European Commissioner Paolo Gentiloni: ‘Our growth last year was higher than that in the US or China’

The specter of recession is over and the European economy is in a much better shape than recently predicted. The message from Brussels, where the European Commission presented its quarterly economic outlook, was positive, at the end of a winter that the EU managed well even without Russian gas.

European Commissioner Paolo Gentiloni (Economy) sees plenty of reasons to be optimistic, he says Monday morning in conversation with four European newspapers, including NRC. The European economy had to endure two “black swans,” says Gentiloni: the corona pandemic and the Russian invasion of Ukraine. “But if you look at the numbers now,” says the Italian, “you can see that our growth last year was higher than that in the United States or China.” Economic growth in the EU was 3.5 percent in 2022, compared to 3 percent in China and 2.6 percent in the US.

On Monday, the Commission raised its growth forecast for this year from 0.8 percent to 1 percent. Expectations for the Dutch economy are even more positive: it will grow by 1.8 percent this year, compared to the previously predicted 0.8 percent. Next year, at 1.2 percent, the Netherlands will be somewhat below the eurozone average of 1.6 percent, partly due to high inflation.

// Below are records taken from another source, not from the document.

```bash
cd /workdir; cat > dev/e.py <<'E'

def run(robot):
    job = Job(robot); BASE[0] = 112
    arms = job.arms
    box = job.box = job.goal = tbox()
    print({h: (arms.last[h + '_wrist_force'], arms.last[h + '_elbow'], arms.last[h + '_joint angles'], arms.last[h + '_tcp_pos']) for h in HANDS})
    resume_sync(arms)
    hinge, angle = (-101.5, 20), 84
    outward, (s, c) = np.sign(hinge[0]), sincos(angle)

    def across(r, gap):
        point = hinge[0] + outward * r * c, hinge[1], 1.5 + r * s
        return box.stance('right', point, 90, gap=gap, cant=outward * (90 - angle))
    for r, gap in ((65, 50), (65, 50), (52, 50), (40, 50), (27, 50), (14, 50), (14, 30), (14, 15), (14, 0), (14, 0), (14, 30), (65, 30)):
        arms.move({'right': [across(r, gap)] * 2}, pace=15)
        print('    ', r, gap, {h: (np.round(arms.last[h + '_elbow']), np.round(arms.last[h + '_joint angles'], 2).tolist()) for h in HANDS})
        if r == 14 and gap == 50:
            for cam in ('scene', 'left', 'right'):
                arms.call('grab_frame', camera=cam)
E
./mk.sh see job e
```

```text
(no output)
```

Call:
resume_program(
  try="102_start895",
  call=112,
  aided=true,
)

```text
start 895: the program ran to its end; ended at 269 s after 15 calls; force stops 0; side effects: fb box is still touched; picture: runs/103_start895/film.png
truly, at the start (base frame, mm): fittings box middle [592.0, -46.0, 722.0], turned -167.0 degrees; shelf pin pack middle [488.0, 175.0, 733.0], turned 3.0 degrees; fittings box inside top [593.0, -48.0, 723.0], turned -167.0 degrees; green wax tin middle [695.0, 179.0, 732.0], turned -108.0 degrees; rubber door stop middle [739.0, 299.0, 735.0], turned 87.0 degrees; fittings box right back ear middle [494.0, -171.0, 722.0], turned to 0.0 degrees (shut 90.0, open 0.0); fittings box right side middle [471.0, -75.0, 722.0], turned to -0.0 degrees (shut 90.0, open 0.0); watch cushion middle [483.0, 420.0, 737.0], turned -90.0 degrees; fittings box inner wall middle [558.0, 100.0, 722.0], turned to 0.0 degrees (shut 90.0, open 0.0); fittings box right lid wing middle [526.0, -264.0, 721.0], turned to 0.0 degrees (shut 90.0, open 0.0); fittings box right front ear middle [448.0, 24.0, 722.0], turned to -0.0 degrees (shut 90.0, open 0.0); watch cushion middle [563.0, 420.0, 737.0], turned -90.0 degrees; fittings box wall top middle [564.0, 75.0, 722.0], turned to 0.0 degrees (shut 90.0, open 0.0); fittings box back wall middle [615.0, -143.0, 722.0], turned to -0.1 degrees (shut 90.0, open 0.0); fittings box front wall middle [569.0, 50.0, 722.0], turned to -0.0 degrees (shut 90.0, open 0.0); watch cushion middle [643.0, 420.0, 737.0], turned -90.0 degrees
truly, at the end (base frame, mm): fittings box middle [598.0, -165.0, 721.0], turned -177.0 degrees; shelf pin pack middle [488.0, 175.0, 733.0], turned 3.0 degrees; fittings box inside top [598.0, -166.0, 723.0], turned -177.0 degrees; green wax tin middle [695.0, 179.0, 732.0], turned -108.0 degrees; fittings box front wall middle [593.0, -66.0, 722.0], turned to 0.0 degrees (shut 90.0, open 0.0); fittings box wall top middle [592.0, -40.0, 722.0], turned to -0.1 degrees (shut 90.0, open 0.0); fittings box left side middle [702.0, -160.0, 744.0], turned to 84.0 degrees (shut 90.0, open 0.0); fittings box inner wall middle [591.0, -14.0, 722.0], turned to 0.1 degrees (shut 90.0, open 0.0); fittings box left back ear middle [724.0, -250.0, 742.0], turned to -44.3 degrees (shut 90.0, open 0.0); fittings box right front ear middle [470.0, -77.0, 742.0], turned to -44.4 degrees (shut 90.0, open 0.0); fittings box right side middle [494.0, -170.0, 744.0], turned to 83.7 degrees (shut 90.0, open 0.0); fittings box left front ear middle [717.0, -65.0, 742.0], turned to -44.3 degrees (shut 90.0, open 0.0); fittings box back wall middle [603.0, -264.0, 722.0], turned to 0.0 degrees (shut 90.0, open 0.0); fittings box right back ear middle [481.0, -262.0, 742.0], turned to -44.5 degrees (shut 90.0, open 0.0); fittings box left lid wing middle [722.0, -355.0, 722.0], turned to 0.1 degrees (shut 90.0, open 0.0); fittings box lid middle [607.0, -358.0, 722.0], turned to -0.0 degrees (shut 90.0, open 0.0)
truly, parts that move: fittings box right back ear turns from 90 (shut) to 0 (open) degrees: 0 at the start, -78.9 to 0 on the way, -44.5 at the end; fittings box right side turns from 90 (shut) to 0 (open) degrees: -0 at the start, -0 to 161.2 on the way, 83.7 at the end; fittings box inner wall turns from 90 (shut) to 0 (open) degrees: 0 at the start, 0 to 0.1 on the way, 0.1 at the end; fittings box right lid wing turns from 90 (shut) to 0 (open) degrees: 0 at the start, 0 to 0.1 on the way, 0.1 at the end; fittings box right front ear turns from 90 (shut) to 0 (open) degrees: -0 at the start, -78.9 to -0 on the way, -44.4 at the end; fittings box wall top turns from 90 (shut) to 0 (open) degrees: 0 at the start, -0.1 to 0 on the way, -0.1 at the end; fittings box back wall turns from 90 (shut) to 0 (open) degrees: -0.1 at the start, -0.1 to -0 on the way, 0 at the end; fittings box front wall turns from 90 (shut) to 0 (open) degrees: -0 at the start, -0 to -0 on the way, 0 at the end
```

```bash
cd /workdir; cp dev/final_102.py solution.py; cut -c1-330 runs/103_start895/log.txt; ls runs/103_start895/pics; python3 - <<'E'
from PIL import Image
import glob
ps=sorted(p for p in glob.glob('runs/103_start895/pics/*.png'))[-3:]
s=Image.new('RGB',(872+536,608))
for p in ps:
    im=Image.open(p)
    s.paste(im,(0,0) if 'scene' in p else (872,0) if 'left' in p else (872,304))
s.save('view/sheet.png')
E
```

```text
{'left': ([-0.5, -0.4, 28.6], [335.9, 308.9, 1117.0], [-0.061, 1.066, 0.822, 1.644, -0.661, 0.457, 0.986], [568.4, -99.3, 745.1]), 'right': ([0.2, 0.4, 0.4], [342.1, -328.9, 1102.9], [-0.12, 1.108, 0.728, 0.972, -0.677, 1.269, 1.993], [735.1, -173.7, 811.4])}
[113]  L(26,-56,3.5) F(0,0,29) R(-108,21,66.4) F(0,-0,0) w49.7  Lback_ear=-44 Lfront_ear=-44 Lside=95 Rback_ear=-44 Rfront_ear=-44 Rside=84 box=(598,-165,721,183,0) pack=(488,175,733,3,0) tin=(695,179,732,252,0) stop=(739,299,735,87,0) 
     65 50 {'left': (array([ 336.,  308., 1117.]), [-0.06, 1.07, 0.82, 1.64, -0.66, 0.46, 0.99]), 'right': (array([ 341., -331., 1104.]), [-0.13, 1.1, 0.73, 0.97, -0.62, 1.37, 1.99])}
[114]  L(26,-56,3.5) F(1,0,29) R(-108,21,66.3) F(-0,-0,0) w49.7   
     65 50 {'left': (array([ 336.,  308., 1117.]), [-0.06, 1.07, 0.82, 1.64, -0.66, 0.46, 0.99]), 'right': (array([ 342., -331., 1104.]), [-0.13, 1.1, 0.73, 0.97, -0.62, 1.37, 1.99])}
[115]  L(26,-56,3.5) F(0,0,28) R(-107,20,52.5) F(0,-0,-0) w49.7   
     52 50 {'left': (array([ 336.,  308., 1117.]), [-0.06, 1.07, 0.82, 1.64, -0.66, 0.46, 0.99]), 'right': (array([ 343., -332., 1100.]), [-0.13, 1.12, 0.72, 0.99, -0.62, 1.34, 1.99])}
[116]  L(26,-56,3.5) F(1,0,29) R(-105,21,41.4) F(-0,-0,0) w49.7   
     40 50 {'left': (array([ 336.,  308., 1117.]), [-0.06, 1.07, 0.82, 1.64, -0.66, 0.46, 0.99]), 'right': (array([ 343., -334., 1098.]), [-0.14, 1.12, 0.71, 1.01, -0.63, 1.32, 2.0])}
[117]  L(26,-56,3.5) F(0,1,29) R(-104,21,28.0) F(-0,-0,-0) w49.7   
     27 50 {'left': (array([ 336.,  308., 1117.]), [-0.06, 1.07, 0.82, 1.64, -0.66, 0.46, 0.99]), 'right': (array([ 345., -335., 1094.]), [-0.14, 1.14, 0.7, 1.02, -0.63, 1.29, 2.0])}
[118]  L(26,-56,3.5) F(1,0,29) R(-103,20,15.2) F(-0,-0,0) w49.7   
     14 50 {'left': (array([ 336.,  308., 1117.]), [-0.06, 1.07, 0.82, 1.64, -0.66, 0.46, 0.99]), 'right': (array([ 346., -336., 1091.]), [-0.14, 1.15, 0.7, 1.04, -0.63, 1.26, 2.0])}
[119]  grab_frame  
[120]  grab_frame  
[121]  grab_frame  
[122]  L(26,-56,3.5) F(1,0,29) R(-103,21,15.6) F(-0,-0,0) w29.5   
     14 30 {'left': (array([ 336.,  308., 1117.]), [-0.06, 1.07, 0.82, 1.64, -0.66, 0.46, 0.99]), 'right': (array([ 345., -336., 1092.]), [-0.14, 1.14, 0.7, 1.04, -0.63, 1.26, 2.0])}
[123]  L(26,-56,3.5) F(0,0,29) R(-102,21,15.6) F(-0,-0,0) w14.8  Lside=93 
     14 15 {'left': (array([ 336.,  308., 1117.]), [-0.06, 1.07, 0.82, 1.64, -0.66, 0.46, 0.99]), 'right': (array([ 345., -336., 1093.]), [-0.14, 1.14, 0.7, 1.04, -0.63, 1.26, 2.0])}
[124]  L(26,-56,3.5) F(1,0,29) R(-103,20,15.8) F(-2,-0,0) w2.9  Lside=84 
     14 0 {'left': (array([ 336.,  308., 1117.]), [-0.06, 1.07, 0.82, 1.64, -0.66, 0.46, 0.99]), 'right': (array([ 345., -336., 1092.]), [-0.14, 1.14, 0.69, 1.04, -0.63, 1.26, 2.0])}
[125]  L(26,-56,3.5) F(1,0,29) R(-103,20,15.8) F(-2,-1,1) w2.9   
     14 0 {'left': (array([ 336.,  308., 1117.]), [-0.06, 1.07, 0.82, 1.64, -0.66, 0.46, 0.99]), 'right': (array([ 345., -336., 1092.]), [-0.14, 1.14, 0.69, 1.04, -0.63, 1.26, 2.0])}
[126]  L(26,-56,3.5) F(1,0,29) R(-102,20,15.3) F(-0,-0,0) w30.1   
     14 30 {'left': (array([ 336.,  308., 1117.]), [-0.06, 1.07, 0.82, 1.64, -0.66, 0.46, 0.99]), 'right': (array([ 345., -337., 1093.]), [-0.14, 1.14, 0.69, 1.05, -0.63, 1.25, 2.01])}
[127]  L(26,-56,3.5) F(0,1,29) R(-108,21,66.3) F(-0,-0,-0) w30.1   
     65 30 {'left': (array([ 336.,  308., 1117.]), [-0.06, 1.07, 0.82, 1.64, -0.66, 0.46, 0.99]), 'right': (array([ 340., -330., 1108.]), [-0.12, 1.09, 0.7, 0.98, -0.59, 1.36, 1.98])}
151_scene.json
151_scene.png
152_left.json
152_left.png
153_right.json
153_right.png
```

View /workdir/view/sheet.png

After all, Brussels also concludes that inflation will remain stubbornly high and will decline much less quickly than previously predicted. In order to keep inflation down, the Commission is now calling on Member States to phase out support measures for citizens and businesses and not to pursue an ‘expansive fiscal policy’. After all, pumping a lot of public money into the economy can drive prices up even further, which further complicates the European Central Bank’s mission to curb inflation by raising interest rates.

Invest heavily

That message of ‘moderation’ conflicts with another one that Brussels recently sent out, namely the call on member states to invest heavily in green companies. In response to a US green stimulus package and growing competition with China, the European Commission recently relaxed state aid rules to allow more green subsidies in Europe as well.

That contradiction, Gentiloni acknowledges, is “the biggest budget dilemma we now face. Of course, we cannot undermine monetary policy with expansionary fiscal policies. But at the same time, we cannot deny the need not only to support the green transition, but also to strengthen our role in the ‘clean technology race’ that is going on in the world.”

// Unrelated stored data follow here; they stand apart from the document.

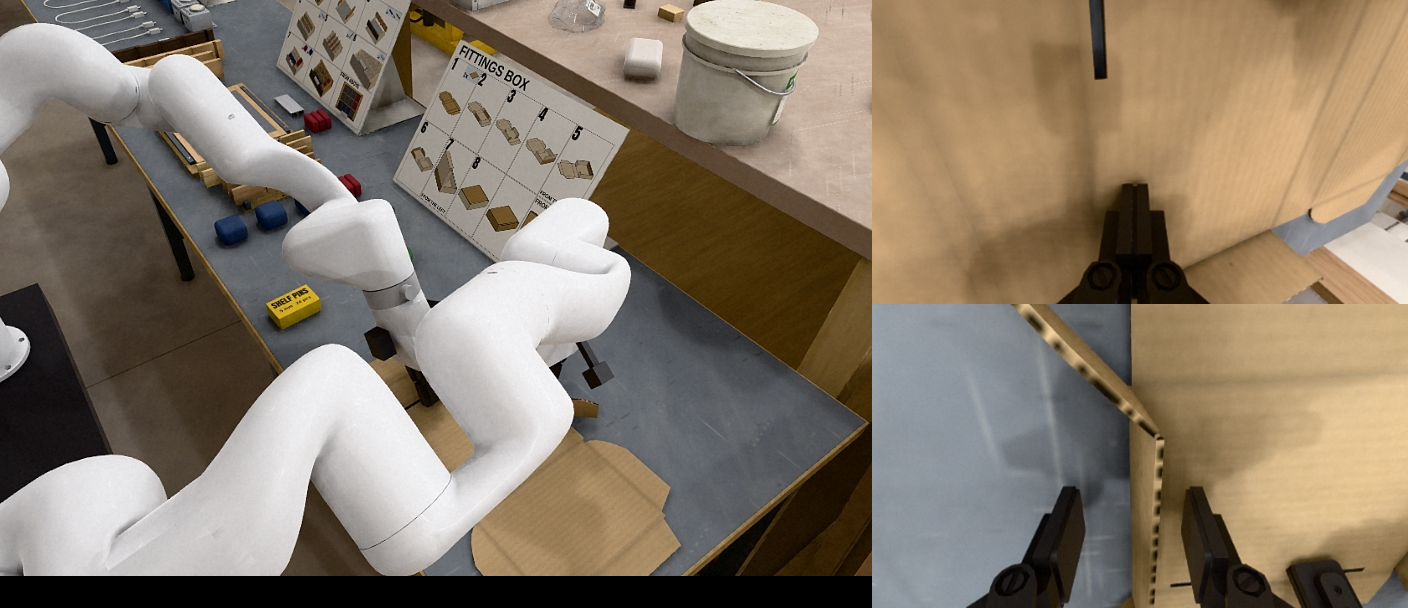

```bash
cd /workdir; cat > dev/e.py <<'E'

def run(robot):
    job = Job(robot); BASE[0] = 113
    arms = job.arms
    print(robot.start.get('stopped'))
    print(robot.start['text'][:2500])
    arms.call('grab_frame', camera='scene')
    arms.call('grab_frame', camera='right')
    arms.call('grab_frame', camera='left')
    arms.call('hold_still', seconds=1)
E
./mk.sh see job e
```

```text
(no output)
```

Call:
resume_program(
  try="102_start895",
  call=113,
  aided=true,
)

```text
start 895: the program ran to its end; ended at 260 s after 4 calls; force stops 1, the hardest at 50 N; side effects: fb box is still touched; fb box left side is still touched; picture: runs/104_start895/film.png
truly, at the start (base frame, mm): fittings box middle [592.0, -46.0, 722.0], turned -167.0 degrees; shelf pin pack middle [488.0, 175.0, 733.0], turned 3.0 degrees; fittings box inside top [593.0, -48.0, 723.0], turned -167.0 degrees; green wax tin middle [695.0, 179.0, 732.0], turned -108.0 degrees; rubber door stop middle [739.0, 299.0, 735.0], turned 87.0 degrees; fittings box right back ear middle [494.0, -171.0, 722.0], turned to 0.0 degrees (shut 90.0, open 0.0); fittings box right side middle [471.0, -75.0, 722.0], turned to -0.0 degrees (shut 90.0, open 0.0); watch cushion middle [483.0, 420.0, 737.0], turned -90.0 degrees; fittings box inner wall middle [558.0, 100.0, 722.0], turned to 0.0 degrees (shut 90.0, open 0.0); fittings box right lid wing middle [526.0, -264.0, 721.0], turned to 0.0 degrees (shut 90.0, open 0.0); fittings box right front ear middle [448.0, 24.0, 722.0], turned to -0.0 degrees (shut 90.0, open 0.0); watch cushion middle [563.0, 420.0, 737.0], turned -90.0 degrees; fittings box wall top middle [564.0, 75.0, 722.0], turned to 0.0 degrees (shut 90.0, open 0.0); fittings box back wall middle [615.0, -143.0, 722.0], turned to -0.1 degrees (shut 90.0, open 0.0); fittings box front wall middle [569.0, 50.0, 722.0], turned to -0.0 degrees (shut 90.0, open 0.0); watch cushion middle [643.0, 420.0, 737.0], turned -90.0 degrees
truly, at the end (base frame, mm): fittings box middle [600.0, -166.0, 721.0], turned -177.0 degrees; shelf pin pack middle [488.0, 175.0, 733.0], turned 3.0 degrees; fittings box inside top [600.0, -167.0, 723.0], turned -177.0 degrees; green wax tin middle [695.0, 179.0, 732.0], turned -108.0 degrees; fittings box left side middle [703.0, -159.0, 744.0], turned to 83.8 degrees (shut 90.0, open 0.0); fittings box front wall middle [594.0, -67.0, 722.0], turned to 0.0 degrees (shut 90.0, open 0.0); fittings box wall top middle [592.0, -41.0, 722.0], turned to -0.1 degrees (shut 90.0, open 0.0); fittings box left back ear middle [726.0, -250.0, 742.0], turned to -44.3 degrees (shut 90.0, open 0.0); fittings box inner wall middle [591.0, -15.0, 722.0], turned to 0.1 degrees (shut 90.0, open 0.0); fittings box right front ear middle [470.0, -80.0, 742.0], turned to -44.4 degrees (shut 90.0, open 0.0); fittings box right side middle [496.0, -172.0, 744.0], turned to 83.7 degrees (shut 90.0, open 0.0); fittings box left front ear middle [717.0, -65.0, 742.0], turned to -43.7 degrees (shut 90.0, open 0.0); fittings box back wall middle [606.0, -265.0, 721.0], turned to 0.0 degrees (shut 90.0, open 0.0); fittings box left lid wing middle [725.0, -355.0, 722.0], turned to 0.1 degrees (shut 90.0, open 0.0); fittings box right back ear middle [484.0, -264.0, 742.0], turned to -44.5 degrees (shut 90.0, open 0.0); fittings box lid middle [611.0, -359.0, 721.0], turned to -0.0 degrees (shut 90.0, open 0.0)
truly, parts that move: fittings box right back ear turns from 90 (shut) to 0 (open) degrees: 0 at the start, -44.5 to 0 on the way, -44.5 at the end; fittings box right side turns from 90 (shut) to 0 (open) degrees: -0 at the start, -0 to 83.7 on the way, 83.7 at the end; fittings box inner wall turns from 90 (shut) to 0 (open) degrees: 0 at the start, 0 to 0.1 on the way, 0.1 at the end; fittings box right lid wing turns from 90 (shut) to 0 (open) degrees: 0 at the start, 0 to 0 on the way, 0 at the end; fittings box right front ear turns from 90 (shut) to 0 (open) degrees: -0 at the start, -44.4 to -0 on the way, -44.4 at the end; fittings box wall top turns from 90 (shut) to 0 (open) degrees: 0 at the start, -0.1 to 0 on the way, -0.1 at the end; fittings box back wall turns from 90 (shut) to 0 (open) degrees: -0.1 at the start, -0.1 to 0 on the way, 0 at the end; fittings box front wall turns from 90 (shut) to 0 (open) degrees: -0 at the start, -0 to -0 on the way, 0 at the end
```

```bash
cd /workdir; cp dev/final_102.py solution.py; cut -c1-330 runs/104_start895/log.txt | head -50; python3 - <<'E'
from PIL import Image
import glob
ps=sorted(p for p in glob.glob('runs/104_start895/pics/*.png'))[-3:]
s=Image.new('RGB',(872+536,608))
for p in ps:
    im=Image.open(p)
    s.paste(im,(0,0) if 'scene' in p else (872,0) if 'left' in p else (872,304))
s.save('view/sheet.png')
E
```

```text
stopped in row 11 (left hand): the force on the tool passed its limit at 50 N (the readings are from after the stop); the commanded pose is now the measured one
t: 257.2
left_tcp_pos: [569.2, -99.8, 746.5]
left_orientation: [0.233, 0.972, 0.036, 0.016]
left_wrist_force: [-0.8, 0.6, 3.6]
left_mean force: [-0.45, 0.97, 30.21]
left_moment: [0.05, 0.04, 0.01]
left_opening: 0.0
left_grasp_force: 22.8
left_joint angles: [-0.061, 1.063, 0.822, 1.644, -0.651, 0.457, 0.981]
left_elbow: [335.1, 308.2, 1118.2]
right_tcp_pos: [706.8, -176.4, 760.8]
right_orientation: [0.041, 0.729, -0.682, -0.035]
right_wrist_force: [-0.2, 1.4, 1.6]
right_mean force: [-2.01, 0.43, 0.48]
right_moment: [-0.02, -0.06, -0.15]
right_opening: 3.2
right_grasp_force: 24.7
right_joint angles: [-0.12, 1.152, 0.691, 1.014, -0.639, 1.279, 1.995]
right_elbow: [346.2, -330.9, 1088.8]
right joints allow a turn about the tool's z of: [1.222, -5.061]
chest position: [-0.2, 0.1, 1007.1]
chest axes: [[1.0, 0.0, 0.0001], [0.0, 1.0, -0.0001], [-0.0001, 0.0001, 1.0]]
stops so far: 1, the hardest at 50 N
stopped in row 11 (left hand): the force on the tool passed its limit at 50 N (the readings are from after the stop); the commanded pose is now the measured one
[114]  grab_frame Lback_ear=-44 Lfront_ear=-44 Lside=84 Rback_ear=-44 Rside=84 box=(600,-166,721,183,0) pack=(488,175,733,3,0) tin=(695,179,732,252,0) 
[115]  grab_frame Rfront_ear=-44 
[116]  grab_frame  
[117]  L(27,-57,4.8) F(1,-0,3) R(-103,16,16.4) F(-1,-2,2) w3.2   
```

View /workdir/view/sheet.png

This dilemma is not easy to solve. The private sector will have to play its part in Europe, says Gentiloni. In addition, he emphasizes the importance of joint European subsidies, which continue to make investments possible while EU member states moderate their budgetary policies at the same time. The billions from the existing corona recovery fund, from which weak member states can draw more than strong ones, can contribute to this, among other things.

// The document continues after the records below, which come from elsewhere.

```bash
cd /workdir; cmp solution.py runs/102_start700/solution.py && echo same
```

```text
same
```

But according to the Italian, a new ‘sovereignty fund’ is also needed – something that European Commission President Ursula von der Leyen also announced earlier. Such a fund should stimulate clean technology throughout Europe. The Commission wants to announce later how such a new fund should be financed. But the Netherlands, among others, already fears that the idea of ​​common EU loans, so-called Eurobonds for which the Commission is allowed to borrow money on the capital markets on behalf of the EU, will also be put back on the table.

European Commissioner Paolo Gentiloni.
Caisa Rasmussen’s photo

Gentiloni does not comment on the financing of the fund. He does, however, defend its necessity. “Winning the race for clean technology is a common European interest. And yes: we need common regulation and private investment. But we also need European money for projects that have a European scale.” Gentiloni knows that the discussion about this is getting complicated. But as if he wants to avoid any criticism, he emphasizes that the structure of the fund may be different from that of the corona recovery fund. “Then it was about a form of solidarity, about redistribution from stronger member states to weaker ones. But when we talk about a common goal, about our common competitiveness, it doesn’t necessarily mean that we have to redistribute again. So we must be able to agree.”

Optimistic man

Gentiloni himself admits: he is an optimistic person. Also when it comes to another discussion in Europe that also seems to be heating up: the one about reforming the budget rules. The Commission recently presented a proposal. In it, she wants to give member states more flexibility to meet the European standards of a budget deficit of no more than 3 percent and a maximum government debt of 60 percent of gross domestic product.

Criticism of the proposal has been harsh. German Finance Minister Christian Lindner is particularly fierce and demands that Member States with excessive debt reduce it by at least 1 percentage point annually. When there is so much criticism, says Gentiloni, “two conclusions are possible. In other words, the proposal was not good. In other words, the proposal was correctly balanced, so that you receive criticism from all sides, but you can reach an agreement through a joint effort. “Personally, I am fully convinced of this second approach.” Not least, says the Italian, because the alternative is for the EU to go back to enforcing the old rules. “That was not a good situation. In the end, there was broad consensus among member states that they needed to be adapted.”